明明对方是自己在这个世界上最亲密的人之一,可是现在,每次一想到自己要面对他们,张亦可都有种迈不动脚步的无力感。

看到人之前,张亦可希望她爸这时候还没睡醒,这样她就能够再多一点缓冲的时间。

但希望还是破灭。

张亦可进来的时候,她爸刚巧睁开眼睛,正从床上坐起来,本来还有些迷蒙的眼睛在看到张亦可的一瞬间变得清明。

张亦可正要开口喊人,突然听到两下短促的敲门声。

“开下门吧,我有点事情要说。
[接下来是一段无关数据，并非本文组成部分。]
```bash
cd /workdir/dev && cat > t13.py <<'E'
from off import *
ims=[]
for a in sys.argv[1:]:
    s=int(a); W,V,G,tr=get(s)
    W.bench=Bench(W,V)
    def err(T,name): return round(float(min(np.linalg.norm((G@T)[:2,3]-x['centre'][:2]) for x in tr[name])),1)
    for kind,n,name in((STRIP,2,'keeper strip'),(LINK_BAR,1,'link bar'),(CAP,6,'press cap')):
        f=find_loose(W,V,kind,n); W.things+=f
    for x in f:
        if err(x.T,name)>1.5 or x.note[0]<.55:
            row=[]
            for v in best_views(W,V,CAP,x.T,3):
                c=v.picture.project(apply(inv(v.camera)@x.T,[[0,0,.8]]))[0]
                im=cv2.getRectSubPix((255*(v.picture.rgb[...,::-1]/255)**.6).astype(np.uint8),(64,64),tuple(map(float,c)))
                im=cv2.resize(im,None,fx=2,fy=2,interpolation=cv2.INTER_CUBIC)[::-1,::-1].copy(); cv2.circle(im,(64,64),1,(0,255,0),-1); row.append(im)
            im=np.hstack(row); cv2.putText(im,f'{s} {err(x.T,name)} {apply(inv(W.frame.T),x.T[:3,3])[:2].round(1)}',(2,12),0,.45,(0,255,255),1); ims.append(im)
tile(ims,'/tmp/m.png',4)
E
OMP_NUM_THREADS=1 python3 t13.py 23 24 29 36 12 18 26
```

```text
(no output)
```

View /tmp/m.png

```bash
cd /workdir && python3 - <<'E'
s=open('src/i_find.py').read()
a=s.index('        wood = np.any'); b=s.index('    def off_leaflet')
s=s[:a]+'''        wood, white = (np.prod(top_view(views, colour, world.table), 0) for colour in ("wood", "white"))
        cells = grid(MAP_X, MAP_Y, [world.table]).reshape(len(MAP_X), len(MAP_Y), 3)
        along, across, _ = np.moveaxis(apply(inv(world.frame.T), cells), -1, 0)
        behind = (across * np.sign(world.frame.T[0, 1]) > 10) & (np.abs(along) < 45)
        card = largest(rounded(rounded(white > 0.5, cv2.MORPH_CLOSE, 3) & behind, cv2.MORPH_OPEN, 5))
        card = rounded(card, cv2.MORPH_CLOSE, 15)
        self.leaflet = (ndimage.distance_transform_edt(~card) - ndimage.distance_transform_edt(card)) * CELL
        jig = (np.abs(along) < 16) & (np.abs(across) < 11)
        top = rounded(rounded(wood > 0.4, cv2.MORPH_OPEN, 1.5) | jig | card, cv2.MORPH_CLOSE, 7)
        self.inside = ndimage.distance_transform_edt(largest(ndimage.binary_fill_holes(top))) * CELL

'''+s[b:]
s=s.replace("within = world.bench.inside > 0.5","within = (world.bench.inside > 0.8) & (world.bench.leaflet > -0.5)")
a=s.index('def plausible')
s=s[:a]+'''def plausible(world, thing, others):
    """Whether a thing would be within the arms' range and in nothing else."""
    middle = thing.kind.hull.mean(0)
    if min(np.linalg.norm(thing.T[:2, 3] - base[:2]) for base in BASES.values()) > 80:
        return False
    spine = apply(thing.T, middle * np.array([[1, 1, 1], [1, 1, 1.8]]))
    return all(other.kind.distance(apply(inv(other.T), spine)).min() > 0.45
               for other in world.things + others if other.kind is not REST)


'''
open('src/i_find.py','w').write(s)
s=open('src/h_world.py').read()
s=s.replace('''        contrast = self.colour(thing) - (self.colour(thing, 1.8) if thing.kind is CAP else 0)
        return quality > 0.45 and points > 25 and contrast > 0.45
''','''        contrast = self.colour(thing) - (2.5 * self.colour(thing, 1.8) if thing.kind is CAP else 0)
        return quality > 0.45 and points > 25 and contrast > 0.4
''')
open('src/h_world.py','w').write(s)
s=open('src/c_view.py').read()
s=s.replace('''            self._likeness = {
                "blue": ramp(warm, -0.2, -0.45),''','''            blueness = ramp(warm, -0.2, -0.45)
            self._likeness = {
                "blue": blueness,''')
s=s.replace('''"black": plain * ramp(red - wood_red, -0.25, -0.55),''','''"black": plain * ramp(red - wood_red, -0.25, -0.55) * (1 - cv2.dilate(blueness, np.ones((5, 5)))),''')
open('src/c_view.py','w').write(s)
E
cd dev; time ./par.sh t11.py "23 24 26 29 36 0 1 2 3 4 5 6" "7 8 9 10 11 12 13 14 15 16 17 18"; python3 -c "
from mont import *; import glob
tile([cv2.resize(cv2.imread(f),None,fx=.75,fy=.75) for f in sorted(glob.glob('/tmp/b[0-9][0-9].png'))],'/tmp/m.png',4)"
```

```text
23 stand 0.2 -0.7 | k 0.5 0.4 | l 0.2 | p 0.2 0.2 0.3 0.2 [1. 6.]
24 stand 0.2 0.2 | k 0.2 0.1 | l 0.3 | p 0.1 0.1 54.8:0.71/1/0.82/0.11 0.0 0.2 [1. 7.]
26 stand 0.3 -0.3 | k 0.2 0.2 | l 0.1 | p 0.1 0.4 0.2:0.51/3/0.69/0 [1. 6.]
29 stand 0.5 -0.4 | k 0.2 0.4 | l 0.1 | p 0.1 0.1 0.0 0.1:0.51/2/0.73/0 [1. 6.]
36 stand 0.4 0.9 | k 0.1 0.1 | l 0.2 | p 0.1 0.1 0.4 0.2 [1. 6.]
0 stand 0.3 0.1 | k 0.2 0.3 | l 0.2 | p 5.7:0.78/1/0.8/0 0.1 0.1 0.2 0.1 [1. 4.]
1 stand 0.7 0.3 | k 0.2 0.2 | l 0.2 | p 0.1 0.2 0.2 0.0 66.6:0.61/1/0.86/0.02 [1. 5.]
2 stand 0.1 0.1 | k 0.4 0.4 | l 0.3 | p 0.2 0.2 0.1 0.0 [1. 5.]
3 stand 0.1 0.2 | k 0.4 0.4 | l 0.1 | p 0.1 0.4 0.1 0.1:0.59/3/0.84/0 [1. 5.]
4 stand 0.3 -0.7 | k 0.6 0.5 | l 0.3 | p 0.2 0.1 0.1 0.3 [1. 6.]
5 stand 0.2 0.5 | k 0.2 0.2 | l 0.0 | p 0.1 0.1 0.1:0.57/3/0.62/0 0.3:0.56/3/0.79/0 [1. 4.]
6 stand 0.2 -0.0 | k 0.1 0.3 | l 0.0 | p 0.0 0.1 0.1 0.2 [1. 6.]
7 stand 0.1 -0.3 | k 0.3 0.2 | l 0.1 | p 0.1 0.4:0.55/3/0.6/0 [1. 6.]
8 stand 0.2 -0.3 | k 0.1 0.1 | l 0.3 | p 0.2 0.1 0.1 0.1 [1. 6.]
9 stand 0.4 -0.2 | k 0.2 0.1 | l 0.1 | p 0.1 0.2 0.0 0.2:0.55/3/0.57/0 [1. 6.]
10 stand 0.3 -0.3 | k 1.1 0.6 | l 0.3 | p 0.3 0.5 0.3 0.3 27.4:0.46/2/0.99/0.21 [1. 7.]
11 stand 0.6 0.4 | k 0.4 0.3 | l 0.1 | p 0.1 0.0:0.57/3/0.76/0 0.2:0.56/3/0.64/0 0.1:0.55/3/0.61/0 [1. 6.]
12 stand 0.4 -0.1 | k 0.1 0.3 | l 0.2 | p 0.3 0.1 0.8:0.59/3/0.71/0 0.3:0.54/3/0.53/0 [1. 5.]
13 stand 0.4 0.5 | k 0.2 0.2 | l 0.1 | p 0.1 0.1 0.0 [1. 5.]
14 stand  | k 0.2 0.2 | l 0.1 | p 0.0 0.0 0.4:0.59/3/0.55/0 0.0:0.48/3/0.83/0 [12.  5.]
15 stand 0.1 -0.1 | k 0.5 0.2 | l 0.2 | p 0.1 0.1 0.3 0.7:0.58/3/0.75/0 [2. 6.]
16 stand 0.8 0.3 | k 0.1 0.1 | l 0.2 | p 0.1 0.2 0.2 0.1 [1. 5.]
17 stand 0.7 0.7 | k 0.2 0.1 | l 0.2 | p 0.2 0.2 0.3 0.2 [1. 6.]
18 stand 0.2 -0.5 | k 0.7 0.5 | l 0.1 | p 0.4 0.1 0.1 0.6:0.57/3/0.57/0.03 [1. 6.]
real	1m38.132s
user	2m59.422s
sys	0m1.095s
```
”刘宇凡的声音在外面响起来。

张亦可找到暂时躲避的机会,反应迅速地拉开了门。

刘宇凡拿着自己的工作牌走进来,一边佩戴一边看着张亦可问:“张旭勇,你是不是忘了什么东西?”

张亦可愣了一瞬,很快意会过来他的意思,点了点头。

这时,刘宇凡突然在她眼前猛地趔趄一下,险些摔倒。

与此同时,她爸的声音在一旁响起。

“没忘,”张旭勇不知道什么时候从床上下来,到了他们旁边,他两只手抱着刘宇凡的腿,用力往后面扯了几下,表情都有些狰狞,看到刘宇凡和张亦可之间的距离拉开,才收回手,声音硬冷,很是不善,“什么都没忘!”

刘宇凡怔神许久,完全没有反应过来的样子,看向张亦可的眼神不解,还有些无辜。

张亦可深深呼出一口气,弯下腰拽住她爸的手,将人拉了出去,径直走进李怡睡觉的那间屋子。

李怡这时候也已经醒了,正坐在书桌前收拾东西,见他们过来手上动作顿住,张了张嘴,又在看到张亦可带着怒气的脸以后噤了声。

张亦可一进来就看到李怡书桌上的工作牌,心里感觉到巨大的失望和一种无能的愤怒。

她强压着情绪,咬牙说了句:“桌子放着我来收拾,你不用管了。”

语落她一并拉上李怡的手,带着两人去了她昨夜睡觉的房间。

将门关上,张亦可一直以来压抑着的情绪全部倾泄出来,她面无表情地看着李怡,冷声说:“为什么总是不把我说的话当回事?为什么在哪里都是这样,我已经告诉你了那很重要,会让我们所有人都死,你为什么不当回事?”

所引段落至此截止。